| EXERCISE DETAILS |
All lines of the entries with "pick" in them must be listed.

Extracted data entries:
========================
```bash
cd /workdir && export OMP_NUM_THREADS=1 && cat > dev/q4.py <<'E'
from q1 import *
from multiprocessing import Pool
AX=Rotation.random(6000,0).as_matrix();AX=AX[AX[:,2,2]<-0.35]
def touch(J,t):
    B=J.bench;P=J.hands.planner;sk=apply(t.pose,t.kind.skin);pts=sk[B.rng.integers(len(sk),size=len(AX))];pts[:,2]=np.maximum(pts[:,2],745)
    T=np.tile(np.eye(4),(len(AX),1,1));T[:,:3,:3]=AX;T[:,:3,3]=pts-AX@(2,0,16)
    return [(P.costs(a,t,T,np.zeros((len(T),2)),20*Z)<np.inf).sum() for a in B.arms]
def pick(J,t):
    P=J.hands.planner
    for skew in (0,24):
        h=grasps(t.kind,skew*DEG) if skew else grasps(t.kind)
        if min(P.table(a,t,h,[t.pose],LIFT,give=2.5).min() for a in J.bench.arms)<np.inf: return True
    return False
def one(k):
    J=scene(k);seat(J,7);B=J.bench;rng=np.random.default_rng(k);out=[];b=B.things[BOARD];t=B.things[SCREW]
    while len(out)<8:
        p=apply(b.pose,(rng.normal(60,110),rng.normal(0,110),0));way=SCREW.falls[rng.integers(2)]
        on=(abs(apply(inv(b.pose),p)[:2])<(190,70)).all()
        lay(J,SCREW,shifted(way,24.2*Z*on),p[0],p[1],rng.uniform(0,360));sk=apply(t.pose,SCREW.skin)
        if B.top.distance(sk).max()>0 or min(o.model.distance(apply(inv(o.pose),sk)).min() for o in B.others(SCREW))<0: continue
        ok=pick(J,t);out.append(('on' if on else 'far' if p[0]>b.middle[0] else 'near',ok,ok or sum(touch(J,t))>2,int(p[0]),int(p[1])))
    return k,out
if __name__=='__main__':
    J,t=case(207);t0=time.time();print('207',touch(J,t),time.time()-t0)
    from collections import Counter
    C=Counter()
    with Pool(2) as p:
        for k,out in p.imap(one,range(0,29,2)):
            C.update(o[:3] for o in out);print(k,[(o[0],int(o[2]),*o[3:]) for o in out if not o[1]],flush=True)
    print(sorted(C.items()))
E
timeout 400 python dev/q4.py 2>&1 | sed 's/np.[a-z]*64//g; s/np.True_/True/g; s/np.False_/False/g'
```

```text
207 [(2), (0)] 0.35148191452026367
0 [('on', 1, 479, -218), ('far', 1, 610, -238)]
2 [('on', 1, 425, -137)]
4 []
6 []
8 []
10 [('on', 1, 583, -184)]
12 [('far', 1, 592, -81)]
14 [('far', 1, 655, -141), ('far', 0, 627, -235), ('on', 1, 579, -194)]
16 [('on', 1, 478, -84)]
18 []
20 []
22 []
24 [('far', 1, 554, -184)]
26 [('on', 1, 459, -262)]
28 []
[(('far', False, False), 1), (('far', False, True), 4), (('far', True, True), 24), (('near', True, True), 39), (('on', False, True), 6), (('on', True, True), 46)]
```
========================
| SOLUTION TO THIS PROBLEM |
def pick(J,t):
        ok=pick(J,t);out.append(('on' if on else 'far' if p[0]>b.middle[0] else 'near',ok,ok or sum(touch(J,t))>2,int(p[0]),int(p[1])))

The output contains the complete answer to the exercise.